Antes de tudo gostava de vos dizer que nunca senti que a minha participação associativa e de voluntariado estivesse ligada ao facto de não ser crente. Penso que o "não acreditar" não condicionou ou modelou essa participação (será que assim é? – uma questão interessante que fica para mim, a partir da vossa sugestão).

Em traços resumidos, o meu percurso de voluntariado começou aos 17 anos quando participei num programa de intercâmbio (AFS), vivendo 11 meses numa família de acolhimento em Wilmington, Delaware, Estados Unidos da América. Foi um ano emocionalmente intenso, cheio de inquietações e descobertas, um ano difícil mas com muitas alegrias.

Quando regressei a Portugal senti uma grande vontade de partilhar a minha experiência e, de alguma forma, contribuir para que outros a pudessem ter. Para tal, envolvi-me na associação juvenil Intercultura AFS Portugal.

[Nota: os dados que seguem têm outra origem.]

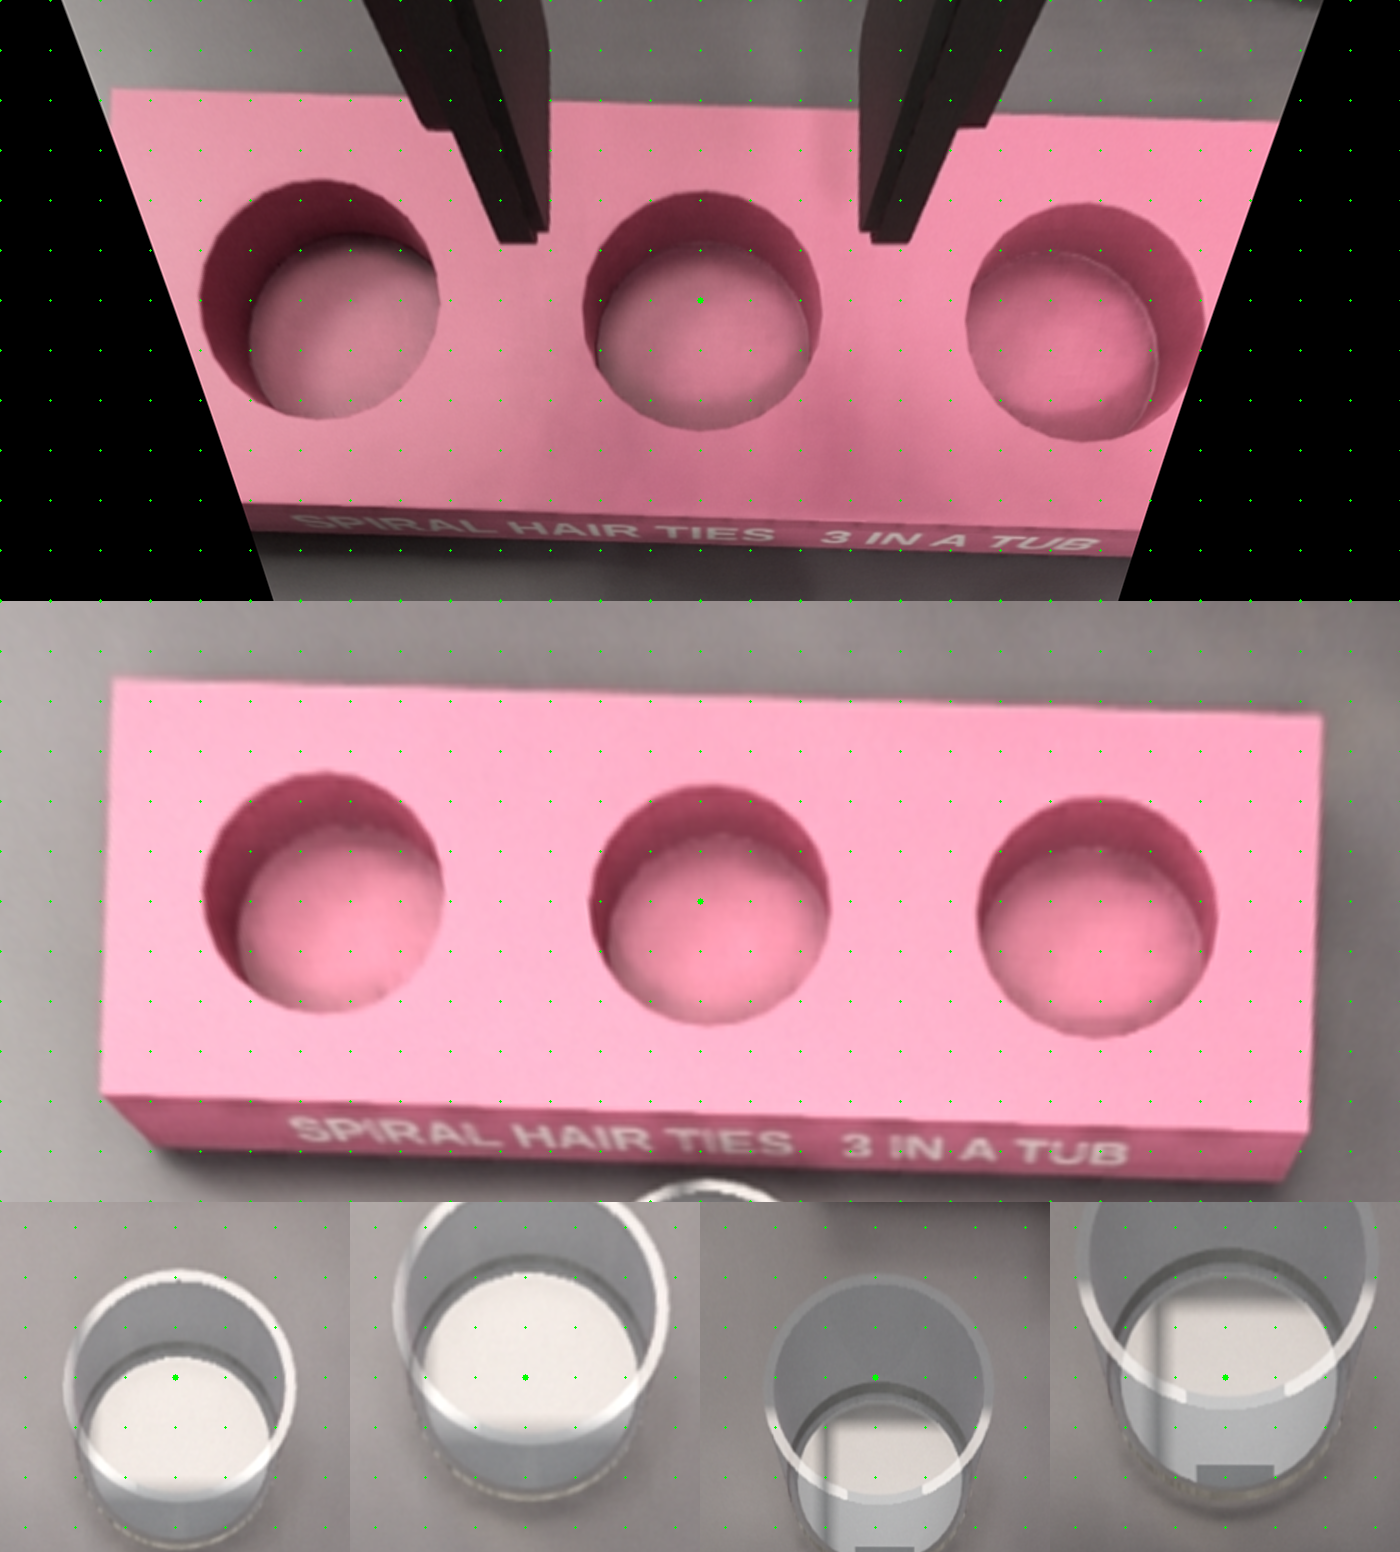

Mais do que essa vontade, havia ainda necessidade quase absoluta de estar com os amigos, que tinha entretanto feito e que tinham vivido essa mesma experiência no estrangeiro.

No fundo, o motivo que me levou ao voluntariado foi o afecto, a vontade de manter as relações, de partilhar as angústias, as dúvidas, as conquistas e as readaptações de quem vive uma experiência de imersão cultural.

Do afecto, sinto que fui amadurecendo para a participação política: reflectir as questões da interculturalidade, não só no abstracto, mas trazê-las para o quotidiano – da minha vida, da associação, de outros projectos em que, entretanto, me envolvi...

Aquilo que vivi ao longo dos anos como voluntária da Intercultura foi fundamental para o meu percurso pessoal e profissional. Como já disse, parti da experiência pessoal, comecei pelo incentivo do afecto, cresci então para a reflexão, formação e participação associativa, tentando trazer as questões das minorias, do viver com o diferente, da interculturalidade para a ordem do dia. Mas, sobretudo, tentando desenvolver projectos na comunidade, que modificassem o nosso dia-a-dia, "metendo um pauzinho na engrenagem".

É verdade que esta participação me tirou horas de estudo, de diversão, de namoro, de estar com a família e amigos, mas também me trouxe inúmeras horas de alegria, de novos afectos e relações, de discussão e de "aprenderes", que sinto que aplico hoje, diariamente, na minha profissão e no meu "estar". Não só no que diz respeito às experiências e aprendizagens interculturais propriamente ditas, mas também ao aprender a participar em associação, em coordenar projectos e actividades, no fundo, em actuar na Cidade.

Uma das experiências mais gratificantes em que participei na Intercultura, a título de exemplo do que enunciei antes, foi um projecto que envolvia um grupo de jovens de um bairro social dos arredores de Lisboa, quase todos filhos de imigrantes cabo-verdianos, em conjunto com um outro grupo de jovens irlandeses, de um bairro social de Dublin. Este projecto durou quase dois anos. Ao longo deste tempo, semanalmente, os jovens foram trabalhando questões de educação, cidadania, tolerância, racismo e xenofobia, ou seja, como é ser uma minoria (étnica e/ou social) na cidade. Em dois momentos, os jovens viveram um intercâmbio, com acolhimento nas próprias famílias e partilha de experiências e saberes.

Este projecto foi, depois, ponto de partida para outro, que se prolongou por um ano e meio, na área da saúde comunitária (prevenção de doenças sexualmente transmissíveis) no mesmo bairro.

Isto também para dizer que as experiências se vão entrecruzando e que se criam pontes entre os vários universos – pesssoal, de voluntariado, académico e profissional. Mais uma vez percebo que o sempre me motivou e marcou foram as relações que fui criando, com outros voluntários, jovens dos vários projectos, com colegas da faculdade.

Nos últimos dois anos, a minha vida profissional não me permitiu uma participação maior em espaços associativos – e não me consegui organizar para isso. Sinto falta de estar com outros, num espaço que me ajude a reflectir a minha condição de cidadania.

Espero que, mesmo longe e por escrito, sem possibilidade de partilhar um pouco mais das minhas experiências, isto sirva para de algum modo lançar o vosso debate.

Margarida Gonçalves
Lisboa, Março 2006



Nota: como já deu para reparar, estamos a aprender a inserir imagens e outros materiais no nosso blog... esta já está, graças ao Miguel Marujo, que a partir de Lisboa nos ensinou, via telefone. Fica aquele abraço!